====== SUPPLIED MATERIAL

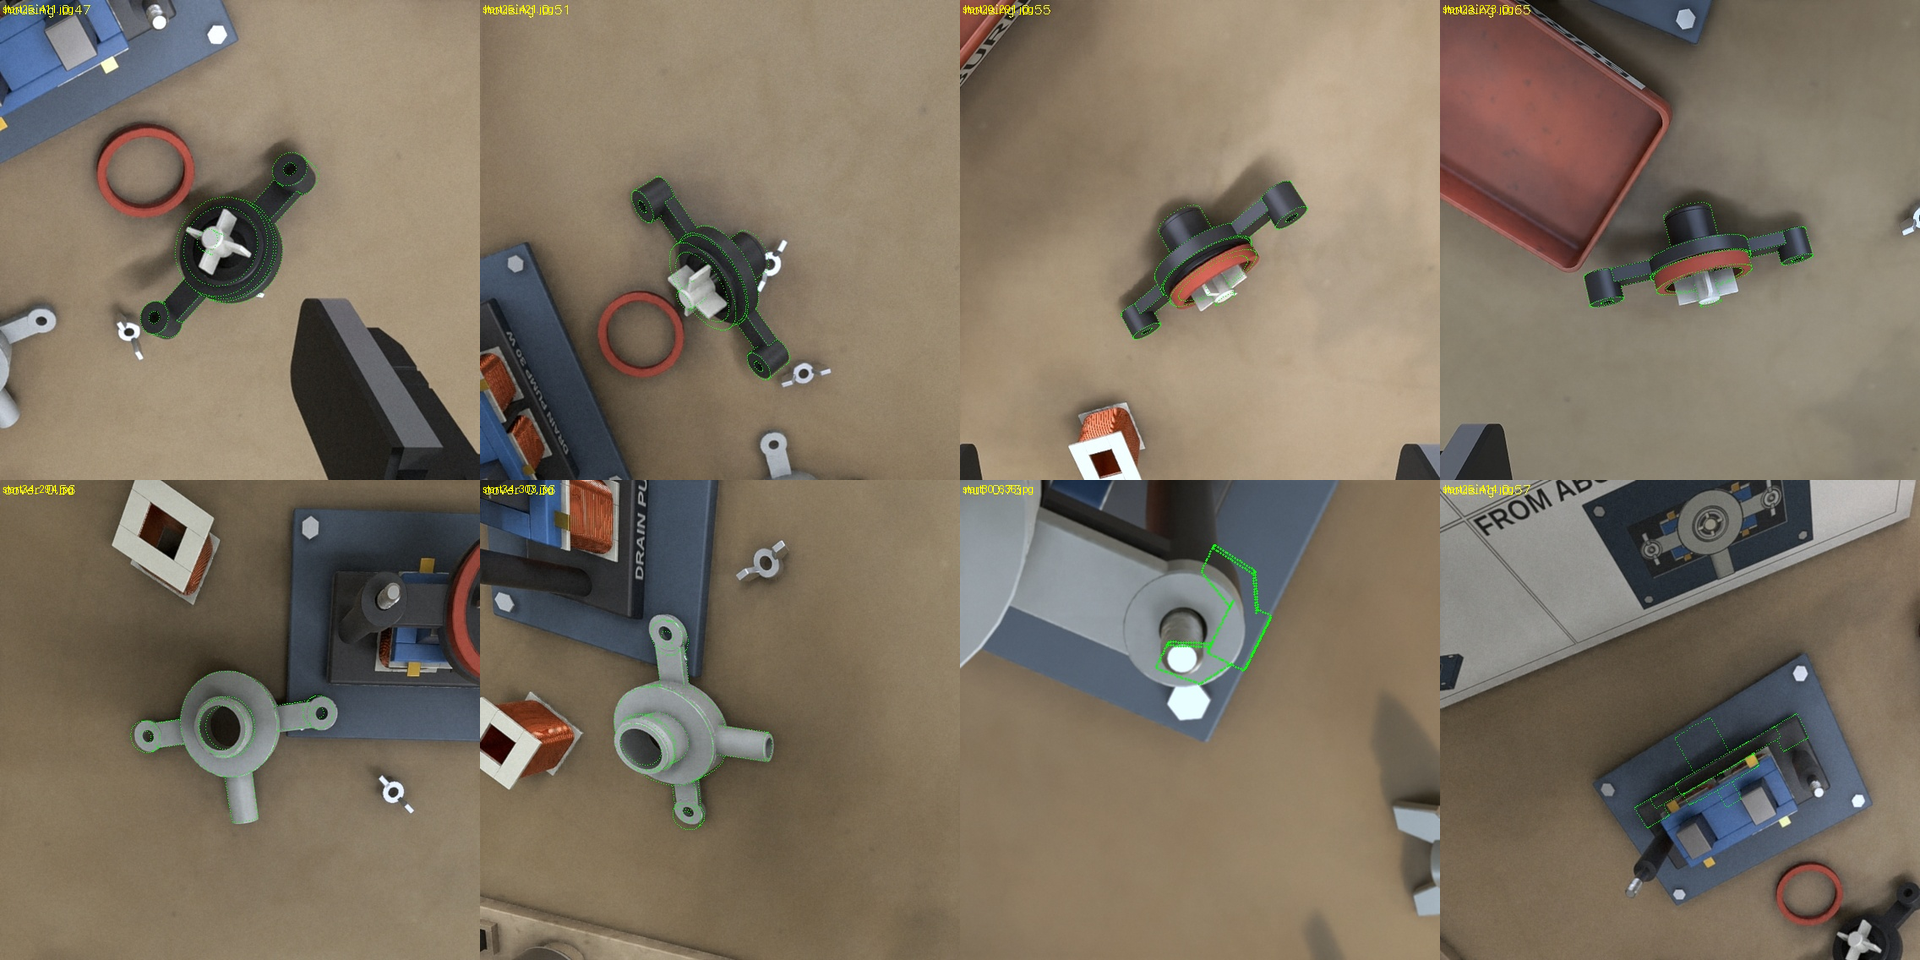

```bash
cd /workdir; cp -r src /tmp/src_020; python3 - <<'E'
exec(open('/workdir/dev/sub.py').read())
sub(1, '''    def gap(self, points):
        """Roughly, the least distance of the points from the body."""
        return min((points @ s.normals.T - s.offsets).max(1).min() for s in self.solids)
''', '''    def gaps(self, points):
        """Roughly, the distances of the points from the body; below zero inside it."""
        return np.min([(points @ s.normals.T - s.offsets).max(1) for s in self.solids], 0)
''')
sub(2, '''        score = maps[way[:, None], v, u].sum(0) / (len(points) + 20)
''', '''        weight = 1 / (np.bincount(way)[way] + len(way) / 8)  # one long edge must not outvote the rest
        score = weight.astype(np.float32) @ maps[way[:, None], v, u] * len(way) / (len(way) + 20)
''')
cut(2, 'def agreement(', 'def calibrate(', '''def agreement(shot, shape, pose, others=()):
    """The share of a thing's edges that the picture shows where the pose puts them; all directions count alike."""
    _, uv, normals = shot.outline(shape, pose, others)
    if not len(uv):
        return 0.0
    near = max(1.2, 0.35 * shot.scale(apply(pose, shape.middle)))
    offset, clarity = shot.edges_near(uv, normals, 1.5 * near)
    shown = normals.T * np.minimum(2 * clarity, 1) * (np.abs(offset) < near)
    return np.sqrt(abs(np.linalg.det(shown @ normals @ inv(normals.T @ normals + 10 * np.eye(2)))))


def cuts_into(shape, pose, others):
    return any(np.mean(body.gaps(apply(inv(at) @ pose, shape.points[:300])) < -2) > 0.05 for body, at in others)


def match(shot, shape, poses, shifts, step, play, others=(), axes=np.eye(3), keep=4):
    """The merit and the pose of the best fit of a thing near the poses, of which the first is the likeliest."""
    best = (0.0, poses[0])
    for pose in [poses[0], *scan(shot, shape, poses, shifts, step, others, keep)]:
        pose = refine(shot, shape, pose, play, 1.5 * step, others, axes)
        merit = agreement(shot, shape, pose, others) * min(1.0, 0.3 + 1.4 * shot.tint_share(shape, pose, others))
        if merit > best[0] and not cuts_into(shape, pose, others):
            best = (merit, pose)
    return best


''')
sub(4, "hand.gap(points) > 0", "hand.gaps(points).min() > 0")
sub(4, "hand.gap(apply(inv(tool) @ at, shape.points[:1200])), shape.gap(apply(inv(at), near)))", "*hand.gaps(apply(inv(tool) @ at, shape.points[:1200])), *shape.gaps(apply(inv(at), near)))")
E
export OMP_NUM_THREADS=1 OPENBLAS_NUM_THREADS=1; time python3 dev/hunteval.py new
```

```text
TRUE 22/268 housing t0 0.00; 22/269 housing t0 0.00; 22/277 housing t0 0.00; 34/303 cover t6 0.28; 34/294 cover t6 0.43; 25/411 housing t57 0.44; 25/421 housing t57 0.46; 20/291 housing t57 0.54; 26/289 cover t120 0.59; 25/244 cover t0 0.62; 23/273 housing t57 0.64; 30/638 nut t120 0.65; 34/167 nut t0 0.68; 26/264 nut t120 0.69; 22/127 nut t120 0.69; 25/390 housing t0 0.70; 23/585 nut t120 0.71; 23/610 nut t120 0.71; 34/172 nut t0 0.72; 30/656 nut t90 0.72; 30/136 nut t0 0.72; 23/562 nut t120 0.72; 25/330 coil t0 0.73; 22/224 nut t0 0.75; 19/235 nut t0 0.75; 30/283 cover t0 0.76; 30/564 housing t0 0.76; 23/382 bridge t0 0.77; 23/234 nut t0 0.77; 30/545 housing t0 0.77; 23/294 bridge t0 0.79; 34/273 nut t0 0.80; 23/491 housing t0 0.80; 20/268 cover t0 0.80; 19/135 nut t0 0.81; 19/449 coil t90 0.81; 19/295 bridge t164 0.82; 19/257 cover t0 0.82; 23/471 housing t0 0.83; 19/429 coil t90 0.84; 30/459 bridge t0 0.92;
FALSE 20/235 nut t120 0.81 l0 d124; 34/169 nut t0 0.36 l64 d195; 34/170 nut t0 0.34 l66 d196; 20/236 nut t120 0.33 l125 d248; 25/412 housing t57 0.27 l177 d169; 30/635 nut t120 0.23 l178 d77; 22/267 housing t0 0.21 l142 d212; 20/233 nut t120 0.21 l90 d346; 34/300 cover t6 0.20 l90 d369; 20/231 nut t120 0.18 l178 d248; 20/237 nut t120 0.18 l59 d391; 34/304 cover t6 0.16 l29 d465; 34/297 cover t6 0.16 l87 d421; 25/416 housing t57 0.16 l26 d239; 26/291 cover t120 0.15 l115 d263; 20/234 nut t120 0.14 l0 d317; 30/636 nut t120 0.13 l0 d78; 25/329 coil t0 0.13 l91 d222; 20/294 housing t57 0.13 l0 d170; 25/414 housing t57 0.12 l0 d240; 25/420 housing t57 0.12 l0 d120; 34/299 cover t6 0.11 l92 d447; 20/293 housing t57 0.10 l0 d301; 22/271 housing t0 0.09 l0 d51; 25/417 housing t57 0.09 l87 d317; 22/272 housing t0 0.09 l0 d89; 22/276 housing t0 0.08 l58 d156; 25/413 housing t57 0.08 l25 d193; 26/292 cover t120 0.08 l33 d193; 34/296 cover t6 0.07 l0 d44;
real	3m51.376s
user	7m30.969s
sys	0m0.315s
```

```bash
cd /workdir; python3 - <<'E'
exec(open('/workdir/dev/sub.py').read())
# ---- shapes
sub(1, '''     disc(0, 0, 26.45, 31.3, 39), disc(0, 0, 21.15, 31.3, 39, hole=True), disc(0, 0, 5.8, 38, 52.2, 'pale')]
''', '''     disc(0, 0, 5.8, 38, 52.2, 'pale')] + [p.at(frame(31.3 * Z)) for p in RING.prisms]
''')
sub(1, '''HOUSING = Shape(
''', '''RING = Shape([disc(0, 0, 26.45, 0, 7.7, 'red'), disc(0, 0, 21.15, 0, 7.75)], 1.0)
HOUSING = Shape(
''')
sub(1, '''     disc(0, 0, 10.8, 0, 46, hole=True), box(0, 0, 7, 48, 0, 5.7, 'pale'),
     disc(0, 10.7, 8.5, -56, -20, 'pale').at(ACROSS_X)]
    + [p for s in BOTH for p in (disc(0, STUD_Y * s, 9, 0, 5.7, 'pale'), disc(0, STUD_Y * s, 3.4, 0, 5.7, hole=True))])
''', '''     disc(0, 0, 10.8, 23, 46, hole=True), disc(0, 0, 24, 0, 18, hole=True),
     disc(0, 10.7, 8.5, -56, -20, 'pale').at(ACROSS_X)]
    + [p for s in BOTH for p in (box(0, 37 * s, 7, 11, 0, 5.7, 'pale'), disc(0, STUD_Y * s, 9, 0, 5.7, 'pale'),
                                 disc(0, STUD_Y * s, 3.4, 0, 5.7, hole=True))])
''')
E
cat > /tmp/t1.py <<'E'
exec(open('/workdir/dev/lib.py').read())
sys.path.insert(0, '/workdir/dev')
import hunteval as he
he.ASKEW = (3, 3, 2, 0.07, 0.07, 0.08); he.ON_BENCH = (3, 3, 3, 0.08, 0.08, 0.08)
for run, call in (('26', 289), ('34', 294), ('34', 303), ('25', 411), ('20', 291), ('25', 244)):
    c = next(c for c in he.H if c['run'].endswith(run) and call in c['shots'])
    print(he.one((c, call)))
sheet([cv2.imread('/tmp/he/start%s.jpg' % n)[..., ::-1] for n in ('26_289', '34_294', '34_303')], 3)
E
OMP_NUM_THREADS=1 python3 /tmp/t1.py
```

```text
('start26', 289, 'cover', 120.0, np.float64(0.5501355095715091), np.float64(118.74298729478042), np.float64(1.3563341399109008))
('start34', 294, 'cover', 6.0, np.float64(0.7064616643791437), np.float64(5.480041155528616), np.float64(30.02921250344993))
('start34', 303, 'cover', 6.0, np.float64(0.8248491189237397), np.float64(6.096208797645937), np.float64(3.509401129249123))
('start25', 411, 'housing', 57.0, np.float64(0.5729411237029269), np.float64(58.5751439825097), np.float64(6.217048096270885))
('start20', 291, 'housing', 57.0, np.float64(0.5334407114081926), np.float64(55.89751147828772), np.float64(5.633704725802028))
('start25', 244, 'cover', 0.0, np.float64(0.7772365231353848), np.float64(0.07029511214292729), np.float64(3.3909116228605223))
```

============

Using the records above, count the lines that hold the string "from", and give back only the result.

2